N.J. Admin. Code § 10:66-1.7

Current through Register Vol. 56, No. 24, December 18, 2024
Section 10:66-1.7 - Personal contribution to care requirements for NJ FamilyCare-Plan C and copayments for NJ FamilyCare-Plan D
(a) General policies regarding the collection of personal contribution to care for NJ FamilyCare-Plan C and copayments for NJ FamilyCare-Plan D fee-for-service are set forth at N.J.A.C. 10:49-9.
(b) Personal contribution to care for NJ FamilyCare-Plan C services is $ 5.00 a visit for clinic visits, except when the service is provided as indicated in (e) below.
1. A clinic visit is defined as a face-to-face contact with a medical professional under the direction of a physician or dentist, which meets the documentation requirements of this chapter.
2. Clinic visits include medical professional services provided in the office, patient's home, or any other site, excluding a hospital, where the beneficiary may have been examined by the clinic staff. Generally, these procedure codes are in the 90000 HCPCS series of reimbursable codes at N.J.A.C. 10:66-6.
3. Clinic services which do not meet the requirements of a clinic visit as defined in this chapter, such as surgical services, immunizations, laboratory or x-ray services, do not require a personal contribution to care.
4. Encounter procedure codes billed by Federally Qualified Health Centers do not require a personal contribution to care.

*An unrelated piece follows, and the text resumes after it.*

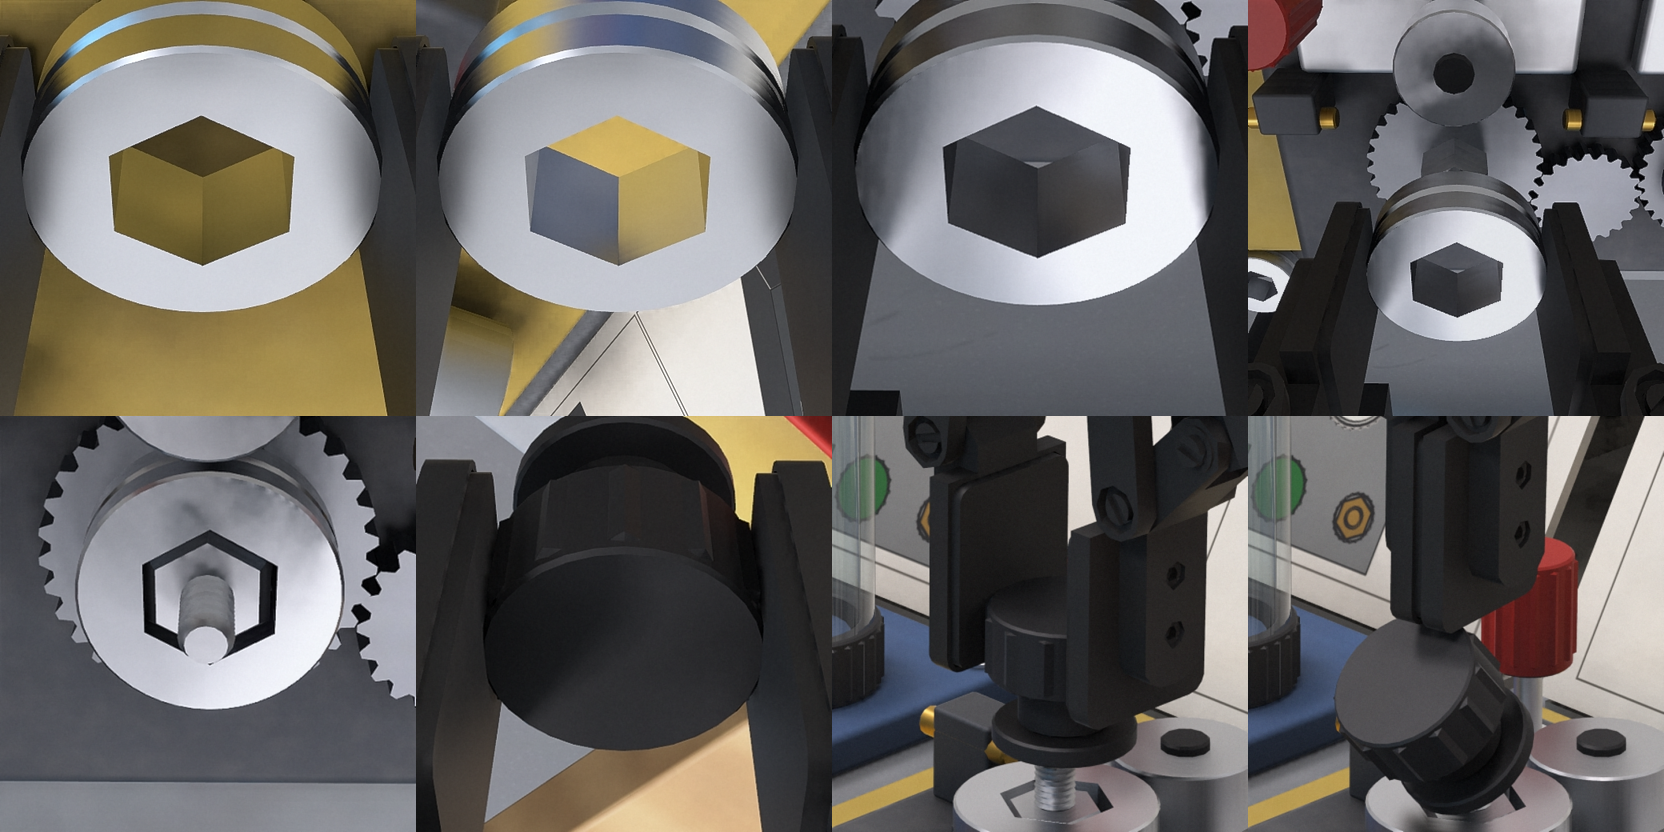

(c) Clinics are required to collect the personal contribution to care for the above-mentioned NJ FamilyCare-Plan C services if the NJ FamilyCare-Plan C services Identification Card indicates that a personal contribution to care is required and the beneficiary does not have a NJ FamilyCare form which indicates that the beneficiary has reached their cost share limit and no further personal contributions to care is required until further notice.
(d) Personal contributions to care are effective upon date of enrollment.
1. Exception: A personal contribution to care shall not apply to services rendered to a newborn until the newborn is enrolled in a managed care organization.
(e) No personal contribution to care shall be charged for well child visits in accordance with the schedule recommended by the American Academy of Pediatrics; lead screening and treatment; age appropriate immunizations; preventive dental services; prenatal care; for family planning services; or for substance abuse treatment services.
(f) The copayment for clinic services under NJ FamilyCare-Plan D shall be $ 5.00 per visit;
1. A $ 10.00 copayment shall apply for services rendered during non-clinic hours.
2. The $ 5.00 copayment shall apply only to the first prenatal visit.
(g) Clinics are required to collect the copayment specified in (f) above except for those situations described in (h) below. Copayments shall not be waived.
(h) Clinics will not charge a copayment under Plan D for services provided to newborns, who are covered under fee-for-service for Plan D; or for preventive services, including well child visits in accordance with the schedule recommended by the American Academy of Pediatrics; or for lead screening and treatment; or for age appropriate immunizations; or for preventive dental services covered for children under 12.